Growing up vegetarian until my teens, cutting out meat is not hard for me to do. When things get hard and the budget gets tight, reducing meat consumption is one of the easiest ways to trim the food budget while still eating healthfully. People who have never tried this often ask “what do you eat?” or think that vegetarian cooking is simply about eating salad and potatoes. The truth is much more delicious and varied.

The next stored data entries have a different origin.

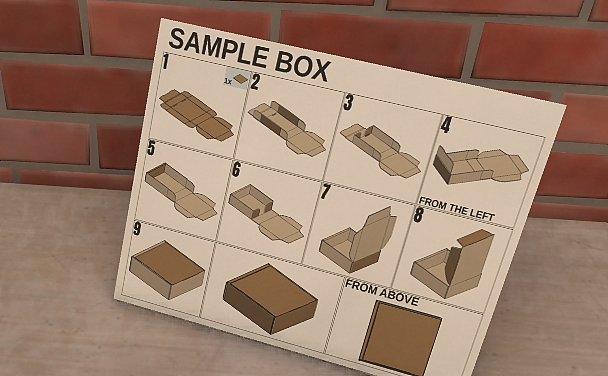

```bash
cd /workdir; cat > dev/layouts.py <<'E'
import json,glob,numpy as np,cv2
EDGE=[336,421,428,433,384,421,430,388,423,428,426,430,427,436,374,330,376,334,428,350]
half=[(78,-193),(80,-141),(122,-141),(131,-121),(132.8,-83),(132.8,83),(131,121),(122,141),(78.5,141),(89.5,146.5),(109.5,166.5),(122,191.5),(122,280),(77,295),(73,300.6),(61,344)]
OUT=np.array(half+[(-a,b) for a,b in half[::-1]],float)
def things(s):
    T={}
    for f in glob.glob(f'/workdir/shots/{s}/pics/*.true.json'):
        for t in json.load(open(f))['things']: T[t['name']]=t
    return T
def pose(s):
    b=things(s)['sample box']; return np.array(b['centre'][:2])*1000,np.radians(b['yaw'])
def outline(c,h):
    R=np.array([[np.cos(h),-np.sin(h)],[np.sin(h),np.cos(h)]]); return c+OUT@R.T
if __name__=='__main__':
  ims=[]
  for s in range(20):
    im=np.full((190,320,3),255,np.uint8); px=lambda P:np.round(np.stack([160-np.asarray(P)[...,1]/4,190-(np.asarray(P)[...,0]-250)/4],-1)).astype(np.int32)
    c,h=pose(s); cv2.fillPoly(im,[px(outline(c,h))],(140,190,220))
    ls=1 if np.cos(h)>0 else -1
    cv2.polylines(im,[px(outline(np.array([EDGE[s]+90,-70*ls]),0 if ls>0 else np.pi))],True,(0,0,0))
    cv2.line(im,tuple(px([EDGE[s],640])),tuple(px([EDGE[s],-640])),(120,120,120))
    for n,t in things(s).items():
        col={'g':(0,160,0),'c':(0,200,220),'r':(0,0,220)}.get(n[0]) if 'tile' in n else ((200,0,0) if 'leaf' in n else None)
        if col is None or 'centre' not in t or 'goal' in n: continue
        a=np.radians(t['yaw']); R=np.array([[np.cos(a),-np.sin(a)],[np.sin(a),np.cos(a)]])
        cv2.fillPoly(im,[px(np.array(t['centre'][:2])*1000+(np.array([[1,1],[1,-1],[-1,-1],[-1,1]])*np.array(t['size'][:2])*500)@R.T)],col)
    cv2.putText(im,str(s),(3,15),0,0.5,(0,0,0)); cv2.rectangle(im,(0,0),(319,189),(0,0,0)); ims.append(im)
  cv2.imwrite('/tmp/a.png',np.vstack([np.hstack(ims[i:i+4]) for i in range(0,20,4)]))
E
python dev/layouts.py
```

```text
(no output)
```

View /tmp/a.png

Start by thinking of some family favorites, and find ways to cut out the meat without cutting out flavor or nutrition. Try your hand at vegetarian chili with only beans, or lasagna with mushrooms instead of ground beef. Exploring other cultural traditions can provide inspiration too. Diets that are not based on meat are available all over the world and are widespread in places like India, China, and Africa. This is in part due to the difference in financial abundance and the need to cook without meat to save money. Their use of spices and a variety of foods will make your mouth water and you won’t even miss the meat. Be creative and try many different things to see what your family likes.
Learning how to cook healthy and tasty vegetarian meals that your whole family will enjoy is a great step to going off grid, in addition to being a step closer to a healthier lifestyle. Start small with just one meal a week, and then add more until you find what works for you. When TEOTWAWKI arrives, your family will thank you for it.
And your body might just thank you now.